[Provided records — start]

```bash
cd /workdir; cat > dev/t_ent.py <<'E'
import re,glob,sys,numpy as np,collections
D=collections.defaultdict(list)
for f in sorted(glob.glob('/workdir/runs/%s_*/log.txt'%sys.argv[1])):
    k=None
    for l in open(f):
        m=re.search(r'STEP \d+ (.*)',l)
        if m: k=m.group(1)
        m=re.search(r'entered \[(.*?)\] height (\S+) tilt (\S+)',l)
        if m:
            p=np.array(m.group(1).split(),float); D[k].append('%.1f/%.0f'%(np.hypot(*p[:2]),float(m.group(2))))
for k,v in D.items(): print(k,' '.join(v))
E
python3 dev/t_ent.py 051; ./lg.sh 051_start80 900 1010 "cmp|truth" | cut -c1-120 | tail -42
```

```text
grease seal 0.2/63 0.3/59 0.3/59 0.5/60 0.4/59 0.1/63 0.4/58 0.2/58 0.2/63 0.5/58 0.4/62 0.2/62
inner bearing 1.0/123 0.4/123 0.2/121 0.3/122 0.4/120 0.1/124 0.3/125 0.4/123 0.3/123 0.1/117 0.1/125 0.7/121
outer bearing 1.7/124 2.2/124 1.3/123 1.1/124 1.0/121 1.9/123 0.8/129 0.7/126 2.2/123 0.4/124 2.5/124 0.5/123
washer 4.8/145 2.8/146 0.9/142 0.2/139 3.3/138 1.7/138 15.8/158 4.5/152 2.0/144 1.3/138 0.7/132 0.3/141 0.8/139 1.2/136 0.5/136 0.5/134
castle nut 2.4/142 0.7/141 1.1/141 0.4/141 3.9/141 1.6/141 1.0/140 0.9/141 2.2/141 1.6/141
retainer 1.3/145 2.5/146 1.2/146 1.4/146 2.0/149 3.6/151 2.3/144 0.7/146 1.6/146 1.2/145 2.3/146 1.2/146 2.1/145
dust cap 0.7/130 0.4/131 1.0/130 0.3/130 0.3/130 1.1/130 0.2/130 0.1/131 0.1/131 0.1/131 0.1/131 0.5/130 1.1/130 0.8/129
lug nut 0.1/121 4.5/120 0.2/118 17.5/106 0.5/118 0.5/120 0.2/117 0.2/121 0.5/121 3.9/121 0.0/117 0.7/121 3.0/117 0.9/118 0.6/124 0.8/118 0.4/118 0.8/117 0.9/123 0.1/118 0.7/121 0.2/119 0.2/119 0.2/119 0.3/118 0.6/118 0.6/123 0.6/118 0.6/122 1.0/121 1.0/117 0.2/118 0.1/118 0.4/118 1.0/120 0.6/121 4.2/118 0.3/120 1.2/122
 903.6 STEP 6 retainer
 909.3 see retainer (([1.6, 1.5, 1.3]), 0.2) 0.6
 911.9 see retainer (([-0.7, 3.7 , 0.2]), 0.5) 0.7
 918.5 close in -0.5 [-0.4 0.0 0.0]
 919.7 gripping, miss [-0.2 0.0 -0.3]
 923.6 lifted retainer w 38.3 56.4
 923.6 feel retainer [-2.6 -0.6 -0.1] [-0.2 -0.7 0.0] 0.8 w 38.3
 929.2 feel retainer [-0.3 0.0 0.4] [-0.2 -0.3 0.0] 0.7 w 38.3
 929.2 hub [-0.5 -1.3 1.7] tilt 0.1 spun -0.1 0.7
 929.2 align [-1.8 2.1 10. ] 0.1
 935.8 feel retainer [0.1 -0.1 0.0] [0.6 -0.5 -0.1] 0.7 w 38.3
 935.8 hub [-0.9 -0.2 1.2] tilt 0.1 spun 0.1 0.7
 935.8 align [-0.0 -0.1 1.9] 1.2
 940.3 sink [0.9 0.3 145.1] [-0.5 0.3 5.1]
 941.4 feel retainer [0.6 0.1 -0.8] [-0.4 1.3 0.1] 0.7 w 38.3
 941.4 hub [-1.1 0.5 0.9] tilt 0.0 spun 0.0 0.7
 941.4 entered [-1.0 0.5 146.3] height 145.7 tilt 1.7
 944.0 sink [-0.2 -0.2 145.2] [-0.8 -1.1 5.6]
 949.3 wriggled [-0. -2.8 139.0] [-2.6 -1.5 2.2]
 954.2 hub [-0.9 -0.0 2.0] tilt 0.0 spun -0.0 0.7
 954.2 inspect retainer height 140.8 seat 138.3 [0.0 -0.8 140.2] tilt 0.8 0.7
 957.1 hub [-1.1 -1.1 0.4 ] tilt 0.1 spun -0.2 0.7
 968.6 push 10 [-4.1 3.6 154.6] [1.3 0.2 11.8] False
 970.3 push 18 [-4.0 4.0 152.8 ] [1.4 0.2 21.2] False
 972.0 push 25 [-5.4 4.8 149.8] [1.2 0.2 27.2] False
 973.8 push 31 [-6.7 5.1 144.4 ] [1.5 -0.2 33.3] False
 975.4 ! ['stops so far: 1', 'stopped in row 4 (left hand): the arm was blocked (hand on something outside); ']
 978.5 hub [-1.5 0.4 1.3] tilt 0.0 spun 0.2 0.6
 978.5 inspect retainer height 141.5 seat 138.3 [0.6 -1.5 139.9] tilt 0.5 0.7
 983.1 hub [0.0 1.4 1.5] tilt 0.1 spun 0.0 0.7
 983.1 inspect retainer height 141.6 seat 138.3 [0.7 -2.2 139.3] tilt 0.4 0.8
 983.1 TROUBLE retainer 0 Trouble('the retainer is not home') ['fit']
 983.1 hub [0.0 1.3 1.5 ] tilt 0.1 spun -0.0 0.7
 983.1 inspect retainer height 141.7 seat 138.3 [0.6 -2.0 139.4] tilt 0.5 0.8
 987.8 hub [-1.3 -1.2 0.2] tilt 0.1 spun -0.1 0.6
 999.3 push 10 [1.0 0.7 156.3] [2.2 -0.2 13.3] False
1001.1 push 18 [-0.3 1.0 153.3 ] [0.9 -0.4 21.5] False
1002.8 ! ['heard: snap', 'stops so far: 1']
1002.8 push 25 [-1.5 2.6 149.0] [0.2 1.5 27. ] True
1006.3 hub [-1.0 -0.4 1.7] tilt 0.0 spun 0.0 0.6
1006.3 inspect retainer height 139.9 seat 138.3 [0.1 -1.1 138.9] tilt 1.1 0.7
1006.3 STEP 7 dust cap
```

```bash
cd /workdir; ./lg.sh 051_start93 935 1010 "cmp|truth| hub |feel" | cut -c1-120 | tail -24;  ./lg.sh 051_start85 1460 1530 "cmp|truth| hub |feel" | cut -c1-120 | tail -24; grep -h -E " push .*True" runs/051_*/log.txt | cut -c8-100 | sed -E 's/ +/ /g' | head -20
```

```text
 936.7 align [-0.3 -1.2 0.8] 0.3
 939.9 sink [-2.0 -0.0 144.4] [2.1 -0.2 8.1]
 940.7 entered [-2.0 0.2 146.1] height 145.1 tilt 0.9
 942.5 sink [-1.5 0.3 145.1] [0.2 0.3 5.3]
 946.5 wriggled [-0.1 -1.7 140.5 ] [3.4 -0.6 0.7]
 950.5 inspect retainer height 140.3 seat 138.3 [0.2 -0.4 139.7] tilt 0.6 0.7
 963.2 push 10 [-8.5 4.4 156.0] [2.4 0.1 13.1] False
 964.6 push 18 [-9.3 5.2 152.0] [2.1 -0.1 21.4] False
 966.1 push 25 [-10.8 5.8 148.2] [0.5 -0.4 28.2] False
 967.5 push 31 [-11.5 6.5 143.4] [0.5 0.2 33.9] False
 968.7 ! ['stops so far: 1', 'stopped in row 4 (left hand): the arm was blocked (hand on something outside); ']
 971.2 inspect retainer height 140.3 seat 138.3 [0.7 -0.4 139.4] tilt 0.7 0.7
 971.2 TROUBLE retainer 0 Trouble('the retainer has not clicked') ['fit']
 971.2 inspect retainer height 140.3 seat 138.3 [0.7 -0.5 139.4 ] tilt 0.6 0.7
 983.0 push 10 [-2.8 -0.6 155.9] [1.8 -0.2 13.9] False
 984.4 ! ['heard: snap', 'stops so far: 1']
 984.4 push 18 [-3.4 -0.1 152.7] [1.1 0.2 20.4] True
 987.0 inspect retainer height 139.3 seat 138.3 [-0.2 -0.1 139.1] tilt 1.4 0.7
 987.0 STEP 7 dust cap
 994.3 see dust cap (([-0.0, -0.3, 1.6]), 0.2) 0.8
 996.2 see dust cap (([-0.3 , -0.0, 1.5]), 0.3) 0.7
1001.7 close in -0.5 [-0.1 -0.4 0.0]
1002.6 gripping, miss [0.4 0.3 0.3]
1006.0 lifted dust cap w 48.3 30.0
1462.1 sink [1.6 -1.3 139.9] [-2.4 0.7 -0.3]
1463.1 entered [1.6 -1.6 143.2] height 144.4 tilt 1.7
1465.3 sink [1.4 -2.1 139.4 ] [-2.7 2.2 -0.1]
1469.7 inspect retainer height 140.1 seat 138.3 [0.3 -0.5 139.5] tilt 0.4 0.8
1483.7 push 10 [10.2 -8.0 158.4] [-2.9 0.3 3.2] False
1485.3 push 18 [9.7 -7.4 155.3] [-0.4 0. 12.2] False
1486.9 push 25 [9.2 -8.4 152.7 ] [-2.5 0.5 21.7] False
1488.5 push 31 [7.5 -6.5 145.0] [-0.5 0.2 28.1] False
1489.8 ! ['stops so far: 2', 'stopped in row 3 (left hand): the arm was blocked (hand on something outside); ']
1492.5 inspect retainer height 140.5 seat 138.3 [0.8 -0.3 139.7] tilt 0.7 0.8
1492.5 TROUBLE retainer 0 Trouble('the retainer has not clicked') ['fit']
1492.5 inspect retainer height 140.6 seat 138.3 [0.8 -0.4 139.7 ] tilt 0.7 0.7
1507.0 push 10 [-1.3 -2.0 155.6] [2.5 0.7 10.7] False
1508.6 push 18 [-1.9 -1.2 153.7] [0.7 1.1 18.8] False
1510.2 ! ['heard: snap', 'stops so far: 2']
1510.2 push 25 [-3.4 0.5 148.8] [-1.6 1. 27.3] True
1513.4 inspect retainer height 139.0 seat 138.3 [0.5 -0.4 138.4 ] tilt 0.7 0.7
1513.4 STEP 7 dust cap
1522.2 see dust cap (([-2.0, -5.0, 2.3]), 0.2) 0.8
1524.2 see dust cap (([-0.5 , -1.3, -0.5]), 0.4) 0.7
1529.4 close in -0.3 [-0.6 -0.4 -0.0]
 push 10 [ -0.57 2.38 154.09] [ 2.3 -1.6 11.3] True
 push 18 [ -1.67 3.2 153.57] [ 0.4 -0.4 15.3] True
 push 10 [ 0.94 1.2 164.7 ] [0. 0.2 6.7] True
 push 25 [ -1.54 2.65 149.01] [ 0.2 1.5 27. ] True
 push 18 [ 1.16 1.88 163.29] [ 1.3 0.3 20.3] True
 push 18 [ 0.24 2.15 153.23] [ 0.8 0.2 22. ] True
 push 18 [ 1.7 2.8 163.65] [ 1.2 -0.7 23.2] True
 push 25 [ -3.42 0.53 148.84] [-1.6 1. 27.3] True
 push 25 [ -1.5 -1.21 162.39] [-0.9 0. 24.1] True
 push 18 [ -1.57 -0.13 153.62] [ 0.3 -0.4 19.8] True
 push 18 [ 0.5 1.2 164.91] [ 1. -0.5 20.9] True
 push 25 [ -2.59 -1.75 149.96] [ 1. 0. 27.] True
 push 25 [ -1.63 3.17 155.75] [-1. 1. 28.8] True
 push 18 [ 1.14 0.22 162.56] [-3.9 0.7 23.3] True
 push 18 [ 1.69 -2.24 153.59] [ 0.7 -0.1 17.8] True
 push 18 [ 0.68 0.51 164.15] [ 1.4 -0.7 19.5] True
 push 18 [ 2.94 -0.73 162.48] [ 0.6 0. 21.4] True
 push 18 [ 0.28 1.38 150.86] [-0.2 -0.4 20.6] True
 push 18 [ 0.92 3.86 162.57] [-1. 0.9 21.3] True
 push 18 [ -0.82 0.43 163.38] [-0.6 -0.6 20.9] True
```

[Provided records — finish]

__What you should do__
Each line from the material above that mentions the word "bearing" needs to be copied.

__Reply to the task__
inner bearing 1.0/123 0.4/123 0.2/121 0.3/122 0.4/120 0.1/124 0.3/125 0.4/123 0.3/123 0.1/117 0.1/125 0.7/121
outer bearing 1.7/124 2.2/124 1.3/123 1.1/124 1.0/121 1.9/123 0.8/129 0.7/126 2.2/123 0.4/124 2.5/124 0.5/123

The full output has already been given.